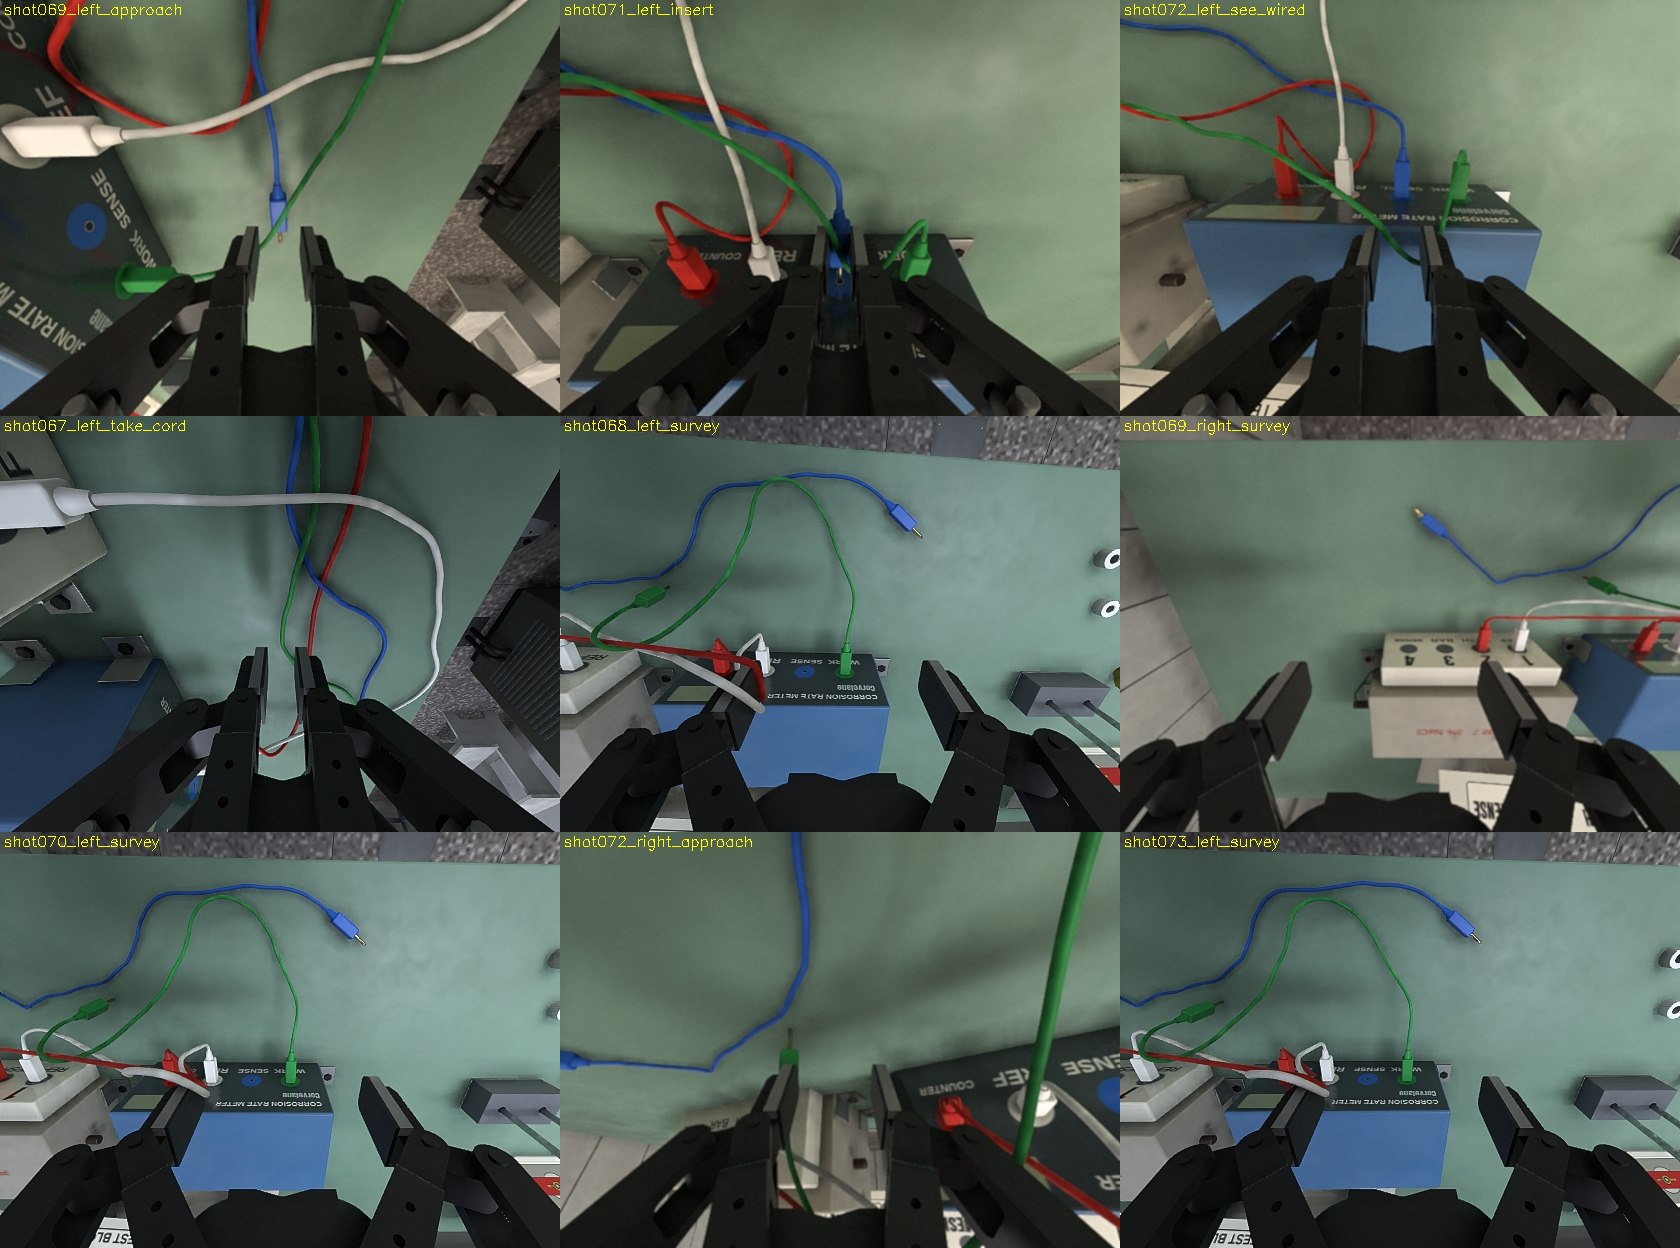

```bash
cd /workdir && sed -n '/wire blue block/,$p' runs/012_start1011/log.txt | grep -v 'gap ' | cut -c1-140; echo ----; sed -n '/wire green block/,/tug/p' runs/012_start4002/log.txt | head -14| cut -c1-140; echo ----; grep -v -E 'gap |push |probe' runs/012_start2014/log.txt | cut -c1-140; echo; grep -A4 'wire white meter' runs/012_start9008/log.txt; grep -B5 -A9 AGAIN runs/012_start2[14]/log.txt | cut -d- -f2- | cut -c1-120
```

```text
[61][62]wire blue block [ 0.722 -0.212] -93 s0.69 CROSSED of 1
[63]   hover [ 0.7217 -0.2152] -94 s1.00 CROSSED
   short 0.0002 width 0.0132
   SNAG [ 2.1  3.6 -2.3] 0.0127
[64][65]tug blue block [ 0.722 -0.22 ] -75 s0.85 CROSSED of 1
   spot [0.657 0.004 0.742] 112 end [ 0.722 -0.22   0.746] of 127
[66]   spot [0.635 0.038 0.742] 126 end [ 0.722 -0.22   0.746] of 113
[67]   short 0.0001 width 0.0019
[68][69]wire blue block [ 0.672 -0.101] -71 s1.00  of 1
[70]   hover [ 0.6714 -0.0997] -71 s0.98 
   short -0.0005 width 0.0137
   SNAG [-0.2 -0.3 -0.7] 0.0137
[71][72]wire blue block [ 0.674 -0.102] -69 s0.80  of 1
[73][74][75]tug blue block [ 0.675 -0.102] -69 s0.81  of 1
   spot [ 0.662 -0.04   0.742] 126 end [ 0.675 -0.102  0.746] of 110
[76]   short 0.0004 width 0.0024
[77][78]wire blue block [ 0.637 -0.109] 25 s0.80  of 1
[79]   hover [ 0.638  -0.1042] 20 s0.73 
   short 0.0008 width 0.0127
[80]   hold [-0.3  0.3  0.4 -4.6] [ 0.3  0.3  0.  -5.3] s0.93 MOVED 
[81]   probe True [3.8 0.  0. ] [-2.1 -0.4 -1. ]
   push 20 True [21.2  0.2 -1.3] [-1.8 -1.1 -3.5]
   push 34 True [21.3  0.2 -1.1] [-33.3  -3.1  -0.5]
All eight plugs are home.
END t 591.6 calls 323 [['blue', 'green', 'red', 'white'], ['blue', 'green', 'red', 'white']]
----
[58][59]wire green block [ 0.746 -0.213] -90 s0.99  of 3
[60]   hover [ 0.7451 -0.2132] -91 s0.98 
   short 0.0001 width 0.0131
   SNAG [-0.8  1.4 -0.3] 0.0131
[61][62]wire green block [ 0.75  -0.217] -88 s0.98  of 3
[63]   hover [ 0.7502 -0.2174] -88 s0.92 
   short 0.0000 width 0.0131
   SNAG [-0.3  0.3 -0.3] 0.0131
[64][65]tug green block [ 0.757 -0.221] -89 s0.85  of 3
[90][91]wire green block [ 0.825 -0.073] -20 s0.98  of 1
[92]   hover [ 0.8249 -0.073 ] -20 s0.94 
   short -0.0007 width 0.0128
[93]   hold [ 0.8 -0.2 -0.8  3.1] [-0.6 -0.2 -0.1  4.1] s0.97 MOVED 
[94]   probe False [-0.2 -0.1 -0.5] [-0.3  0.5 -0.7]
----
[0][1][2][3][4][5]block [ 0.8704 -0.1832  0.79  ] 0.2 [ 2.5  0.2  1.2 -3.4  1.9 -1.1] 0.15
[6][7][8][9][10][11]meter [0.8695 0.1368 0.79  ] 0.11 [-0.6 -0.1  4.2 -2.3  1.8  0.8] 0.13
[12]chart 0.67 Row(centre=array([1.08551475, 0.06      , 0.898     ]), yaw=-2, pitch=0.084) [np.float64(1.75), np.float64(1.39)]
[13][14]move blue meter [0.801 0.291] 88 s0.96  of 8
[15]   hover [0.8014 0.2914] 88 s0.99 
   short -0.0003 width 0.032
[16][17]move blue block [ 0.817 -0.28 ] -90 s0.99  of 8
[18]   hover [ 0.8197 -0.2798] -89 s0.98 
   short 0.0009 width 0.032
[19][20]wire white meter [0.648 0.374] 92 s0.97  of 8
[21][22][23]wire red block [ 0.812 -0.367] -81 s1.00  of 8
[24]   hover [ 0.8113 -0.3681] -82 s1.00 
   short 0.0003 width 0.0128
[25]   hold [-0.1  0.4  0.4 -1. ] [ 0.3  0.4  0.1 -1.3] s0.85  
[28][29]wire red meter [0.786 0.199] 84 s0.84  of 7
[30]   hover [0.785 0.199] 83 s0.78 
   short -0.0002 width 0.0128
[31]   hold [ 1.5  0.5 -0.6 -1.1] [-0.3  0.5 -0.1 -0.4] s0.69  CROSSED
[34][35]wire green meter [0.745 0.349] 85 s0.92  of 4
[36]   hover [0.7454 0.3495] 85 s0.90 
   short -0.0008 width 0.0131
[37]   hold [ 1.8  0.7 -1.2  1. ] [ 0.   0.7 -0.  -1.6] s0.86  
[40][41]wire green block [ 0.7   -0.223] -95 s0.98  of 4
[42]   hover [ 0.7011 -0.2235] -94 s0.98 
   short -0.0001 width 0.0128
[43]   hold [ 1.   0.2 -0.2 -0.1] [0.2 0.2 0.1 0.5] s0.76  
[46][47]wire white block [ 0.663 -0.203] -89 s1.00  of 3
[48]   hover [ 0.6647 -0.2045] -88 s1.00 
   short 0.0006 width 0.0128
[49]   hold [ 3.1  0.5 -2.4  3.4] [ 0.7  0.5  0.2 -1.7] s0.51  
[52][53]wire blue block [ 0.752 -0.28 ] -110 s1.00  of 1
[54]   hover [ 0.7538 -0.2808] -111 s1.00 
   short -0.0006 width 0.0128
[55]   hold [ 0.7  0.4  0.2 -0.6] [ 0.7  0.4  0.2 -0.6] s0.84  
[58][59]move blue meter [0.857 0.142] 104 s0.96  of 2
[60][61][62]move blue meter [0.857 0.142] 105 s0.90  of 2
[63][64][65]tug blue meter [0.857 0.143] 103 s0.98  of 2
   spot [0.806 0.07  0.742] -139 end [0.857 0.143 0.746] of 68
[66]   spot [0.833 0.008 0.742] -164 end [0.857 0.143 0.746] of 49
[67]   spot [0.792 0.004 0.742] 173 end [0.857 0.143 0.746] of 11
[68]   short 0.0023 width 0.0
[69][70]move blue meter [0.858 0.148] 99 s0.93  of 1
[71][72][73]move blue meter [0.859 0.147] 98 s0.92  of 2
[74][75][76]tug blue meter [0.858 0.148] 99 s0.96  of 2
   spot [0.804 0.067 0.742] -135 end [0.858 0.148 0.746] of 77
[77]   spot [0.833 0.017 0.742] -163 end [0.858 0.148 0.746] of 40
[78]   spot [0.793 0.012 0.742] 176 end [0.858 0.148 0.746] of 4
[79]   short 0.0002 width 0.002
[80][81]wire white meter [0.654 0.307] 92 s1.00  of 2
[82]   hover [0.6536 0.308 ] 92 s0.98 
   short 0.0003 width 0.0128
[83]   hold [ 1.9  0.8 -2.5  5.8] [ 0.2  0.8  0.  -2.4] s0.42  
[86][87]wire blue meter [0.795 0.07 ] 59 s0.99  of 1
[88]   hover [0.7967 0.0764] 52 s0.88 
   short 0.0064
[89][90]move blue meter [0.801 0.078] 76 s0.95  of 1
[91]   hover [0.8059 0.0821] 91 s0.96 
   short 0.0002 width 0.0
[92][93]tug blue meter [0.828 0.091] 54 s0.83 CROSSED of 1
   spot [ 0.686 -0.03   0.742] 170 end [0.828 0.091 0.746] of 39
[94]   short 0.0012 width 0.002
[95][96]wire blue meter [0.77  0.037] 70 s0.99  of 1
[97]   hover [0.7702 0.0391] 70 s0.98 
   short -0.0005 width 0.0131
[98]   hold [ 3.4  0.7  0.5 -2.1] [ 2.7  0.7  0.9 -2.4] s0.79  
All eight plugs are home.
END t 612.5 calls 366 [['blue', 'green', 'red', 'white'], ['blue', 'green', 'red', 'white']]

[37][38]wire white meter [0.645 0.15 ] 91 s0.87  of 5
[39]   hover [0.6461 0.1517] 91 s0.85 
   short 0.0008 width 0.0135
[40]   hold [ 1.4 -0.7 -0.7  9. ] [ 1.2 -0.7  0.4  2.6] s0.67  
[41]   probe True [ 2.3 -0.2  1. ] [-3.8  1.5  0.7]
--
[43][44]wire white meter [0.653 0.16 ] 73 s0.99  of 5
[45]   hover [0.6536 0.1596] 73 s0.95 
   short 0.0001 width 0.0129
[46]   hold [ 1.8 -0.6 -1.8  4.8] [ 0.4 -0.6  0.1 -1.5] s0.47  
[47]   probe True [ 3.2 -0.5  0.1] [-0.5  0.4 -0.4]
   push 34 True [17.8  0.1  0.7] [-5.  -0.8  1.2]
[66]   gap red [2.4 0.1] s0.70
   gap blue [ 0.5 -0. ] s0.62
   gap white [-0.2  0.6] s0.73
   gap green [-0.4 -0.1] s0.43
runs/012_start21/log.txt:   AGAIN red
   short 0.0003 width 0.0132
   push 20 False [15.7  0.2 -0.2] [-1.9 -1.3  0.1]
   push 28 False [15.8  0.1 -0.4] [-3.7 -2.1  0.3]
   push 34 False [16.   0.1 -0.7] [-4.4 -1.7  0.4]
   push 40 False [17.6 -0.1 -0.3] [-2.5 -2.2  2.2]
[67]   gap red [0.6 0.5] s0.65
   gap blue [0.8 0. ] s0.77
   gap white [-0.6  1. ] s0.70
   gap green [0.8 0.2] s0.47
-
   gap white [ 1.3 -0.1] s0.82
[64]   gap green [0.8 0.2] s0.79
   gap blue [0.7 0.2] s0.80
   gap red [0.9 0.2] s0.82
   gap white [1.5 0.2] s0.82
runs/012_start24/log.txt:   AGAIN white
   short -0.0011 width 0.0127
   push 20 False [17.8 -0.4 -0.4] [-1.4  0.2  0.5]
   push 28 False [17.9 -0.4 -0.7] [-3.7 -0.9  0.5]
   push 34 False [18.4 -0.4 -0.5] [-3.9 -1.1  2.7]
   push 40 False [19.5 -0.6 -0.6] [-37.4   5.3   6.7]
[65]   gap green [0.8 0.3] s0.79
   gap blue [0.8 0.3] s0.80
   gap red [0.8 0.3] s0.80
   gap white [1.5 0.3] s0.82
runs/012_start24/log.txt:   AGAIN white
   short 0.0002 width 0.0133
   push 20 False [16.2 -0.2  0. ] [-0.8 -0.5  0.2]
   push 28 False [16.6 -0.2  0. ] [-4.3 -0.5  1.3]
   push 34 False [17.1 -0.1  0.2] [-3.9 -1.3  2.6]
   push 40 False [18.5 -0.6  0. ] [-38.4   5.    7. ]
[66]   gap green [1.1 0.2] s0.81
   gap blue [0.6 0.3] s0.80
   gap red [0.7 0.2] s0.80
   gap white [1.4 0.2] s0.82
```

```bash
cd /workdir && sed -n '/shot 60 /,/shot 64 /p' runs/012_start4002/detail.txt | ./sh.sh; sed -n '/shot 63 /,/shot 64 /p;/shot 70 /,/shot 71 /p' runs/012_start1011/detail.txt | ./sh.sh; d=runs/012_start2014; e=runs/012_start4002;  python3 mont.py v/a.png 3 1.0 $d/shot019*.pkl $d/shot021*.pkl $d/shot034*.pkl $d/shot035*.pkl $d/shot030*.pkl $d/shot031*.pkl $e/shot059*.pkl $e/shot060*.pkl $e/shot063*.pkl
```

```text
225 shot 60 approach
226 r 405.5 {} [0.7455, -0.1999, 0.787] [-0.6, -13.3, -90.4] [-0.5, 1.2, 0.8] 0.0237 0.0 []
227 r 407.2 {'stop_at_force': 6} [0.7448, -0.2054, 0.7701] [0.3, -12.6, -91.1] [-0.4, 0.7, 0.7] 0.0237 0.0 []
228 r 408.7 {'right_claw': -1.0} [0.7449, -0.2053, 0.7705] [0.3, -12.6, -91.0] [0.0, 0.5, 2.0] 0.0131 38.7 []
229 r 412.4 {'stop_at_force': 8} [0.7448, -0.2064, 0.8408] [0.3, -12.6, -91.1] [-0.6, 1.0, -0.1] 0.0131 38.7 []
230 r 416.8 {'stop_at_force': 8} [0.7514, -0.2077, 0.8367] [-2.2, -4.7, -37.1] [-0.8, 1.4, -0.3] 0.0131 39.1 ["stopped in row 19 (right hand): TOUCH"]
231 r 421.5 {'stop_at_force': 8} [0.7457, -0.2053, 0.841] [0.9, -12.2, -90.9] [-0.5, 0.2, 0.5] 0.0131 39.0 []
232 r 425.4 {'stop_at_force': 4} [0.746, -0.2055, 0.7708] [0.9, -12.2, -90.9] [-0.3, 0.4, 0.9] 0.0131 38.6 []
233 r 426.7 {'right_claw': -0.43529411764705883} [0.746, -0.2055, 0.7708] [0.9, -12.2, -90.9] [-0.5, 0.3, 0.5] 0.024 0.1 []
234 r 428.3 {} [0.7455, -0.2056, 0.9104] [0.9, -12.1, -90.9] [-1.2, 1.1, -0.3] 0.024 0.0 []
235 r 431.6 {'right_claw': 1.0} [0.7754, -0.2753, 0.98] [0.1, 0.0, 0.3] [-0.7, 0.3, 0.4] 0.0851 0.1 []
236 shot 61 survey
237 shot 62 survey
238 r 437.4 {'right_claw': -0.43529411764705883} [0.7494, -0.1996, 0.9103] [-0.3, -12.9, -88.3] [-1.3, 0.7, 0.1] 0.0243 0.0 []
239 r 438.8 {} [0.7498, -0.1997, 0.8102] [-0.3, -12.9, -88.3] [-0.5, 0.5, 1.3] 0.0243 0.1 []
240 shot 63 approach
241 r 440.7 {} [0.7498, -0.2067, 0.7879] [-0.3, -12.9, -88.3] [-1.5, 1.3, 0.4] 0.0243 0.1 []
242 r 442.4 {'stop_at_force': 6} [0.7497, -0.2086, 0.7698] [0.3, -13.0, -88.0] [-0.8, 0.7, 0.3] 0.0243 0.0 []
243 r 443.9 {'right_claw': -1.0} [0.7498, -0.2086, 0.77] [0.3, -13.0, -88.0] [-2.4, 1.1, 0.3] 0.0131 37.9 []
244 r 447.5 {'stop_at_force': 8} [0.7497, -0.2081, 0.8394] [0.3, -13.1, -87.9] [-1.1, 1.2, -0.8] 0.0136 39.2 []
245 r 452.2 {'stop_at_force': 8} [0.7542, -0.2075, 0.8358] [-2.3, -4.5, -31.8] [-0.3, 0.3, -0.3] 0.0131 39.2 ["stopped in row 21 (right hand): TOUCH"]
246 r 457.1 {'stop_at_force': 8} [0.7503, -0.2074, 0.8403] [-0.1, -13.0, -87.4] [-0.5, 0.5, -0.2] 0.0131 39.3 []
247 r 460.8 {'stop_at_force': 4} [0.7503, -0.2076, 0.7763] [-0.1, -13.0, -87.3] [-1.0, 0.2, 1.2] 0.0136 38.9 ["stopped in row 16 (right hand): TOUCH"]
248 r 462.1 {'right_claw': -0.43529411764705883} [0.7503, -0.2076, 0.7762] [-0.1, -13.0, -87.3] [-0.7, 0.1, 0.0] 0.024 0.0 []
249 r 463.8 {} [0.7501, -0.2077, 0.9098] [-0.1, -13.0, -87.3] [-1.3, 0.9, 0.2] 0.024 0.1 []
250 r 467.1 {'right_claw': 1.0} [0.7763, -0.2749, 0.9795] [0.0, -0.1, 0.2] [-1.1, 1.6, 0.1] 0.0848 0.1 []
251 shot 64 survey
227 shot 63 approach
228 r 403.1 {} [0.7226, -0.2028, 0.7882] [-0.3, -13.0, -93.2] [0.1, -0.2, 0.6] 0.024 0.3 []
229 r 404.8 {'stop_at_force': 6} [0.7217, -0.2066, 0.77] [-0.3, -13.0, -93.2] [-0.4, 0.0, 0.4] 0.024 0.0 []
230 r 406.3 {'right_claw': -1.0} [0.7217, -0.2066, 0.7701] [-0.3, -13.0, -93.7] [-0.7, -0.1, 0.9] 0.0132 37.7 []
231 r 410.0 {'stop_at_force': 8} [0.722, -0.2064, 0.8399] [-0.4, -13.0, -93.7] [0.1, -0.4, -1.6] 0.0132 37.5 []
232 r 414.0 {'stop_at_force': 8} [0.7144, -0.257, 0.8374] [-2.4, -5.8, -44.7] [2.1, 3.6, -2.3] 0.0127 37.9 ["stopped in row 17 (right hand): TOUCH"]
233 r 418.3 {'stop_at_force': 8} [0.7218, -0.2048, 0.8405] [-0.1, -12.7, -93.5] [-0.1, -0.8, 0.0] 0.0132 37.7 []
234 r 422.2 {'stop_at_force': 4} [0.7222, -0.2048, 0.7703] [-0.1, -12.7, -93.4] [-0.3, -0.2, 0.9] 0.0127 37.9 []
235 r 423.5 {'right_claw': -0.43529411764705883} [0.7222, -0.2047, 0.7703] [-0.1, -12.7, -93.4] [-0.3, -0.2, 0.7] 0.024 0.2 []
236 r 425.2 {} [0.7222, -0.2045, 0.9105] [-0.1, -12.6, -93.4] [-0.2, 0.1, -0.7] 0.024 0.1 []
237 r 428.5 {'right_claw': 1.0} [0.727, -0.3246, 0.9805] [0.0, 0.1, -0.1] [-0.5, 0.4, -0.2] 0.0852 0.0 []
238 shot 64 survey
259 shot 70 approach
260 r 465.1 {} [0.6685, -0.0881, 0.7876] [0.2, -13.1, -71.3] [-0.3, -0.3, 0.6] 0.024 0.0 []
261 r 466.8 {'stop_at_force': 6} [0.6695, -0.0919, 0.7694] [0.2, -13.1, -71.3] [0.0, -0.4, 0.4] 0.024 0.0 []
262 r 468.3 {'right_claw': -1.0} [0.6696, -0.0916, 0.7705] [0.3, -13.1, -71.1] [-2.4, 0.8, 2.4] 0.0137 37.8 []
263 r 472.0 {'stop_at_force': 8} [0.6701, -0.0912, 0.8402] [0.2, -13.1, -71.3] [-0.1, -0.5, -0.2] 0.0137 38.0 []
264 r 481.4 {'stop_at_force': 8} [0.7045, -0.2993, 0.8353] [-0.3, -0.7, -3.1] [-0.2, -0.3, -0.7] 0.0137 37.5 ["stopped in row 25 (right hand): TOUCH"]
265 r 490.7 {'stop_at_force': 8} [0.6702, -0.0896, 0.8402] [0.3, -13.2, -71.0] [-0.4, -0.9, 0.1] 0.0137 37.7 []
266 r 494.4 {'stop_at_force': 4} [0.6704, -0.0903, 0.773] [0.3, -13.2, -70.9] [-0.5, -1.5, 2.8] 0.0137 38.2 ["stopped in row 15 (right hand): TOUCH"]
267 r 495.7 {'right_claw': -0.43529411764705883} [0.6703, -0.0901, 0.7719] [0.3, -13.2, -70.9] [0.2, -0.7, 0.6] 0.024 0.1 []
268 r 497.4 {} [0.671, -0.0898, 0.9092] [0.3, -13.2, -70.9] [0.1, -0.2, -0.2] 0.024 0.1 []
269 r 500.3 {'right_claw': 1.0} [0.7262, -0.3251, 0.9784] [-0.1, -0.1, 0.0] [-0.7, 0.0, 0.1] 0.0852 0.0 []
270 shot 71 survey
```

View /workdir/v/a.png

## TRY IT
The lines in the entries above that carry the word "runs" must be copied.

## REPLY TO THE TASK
cd /workdir && sed -n '/wire blue block/,$p' runs/012_start1011/log.txt | grep -v 'gap ' | cut -c1-140; echo ----; sed -n '/wire green block/,/tug/p' runs/012_start4002/log.txt | head -14| cut -c1-140; echo ----; grep -v -E 'gap |push |probe' runs/012_start2014/log.txt | cut -c1-140; echo; grep -A4 'wire white meter' runs/012_start9008/log.txt; grep -B5 -A9 AGAIN runs/012_start2[14]/log.txt | cut -d- -f2- | cut -c1-120
runs/012_start21/log.txt:   AGAIN red
runs/012_start24/log.txt:   AGAIN white
runs/012_start24/log.txt:   AGAIN white
cd /workdir && sed -n '/shot 60 /,/shot 64 /p' runs/012_start4002/detail.txt | ./sh.sh; sed -n '/shot 63 /,/shot 64 /p;/shot 70 /,/shot 71 /p' runs/012_start1011/detail.txt | ./sh.sh; d=runs/012_start2014; e=runs/012_start4002;  python3 mont.py v/a.png 3 1.0 $d/shot019*.pkl $d/shot021*.pkl $d/shot034*.pkl $d/shot035*.pkl $d/shot030*.pkl $d/shot031*.pkl $e/shot059*.pkl $e/shot060*.pkl $e/shot063*.pkl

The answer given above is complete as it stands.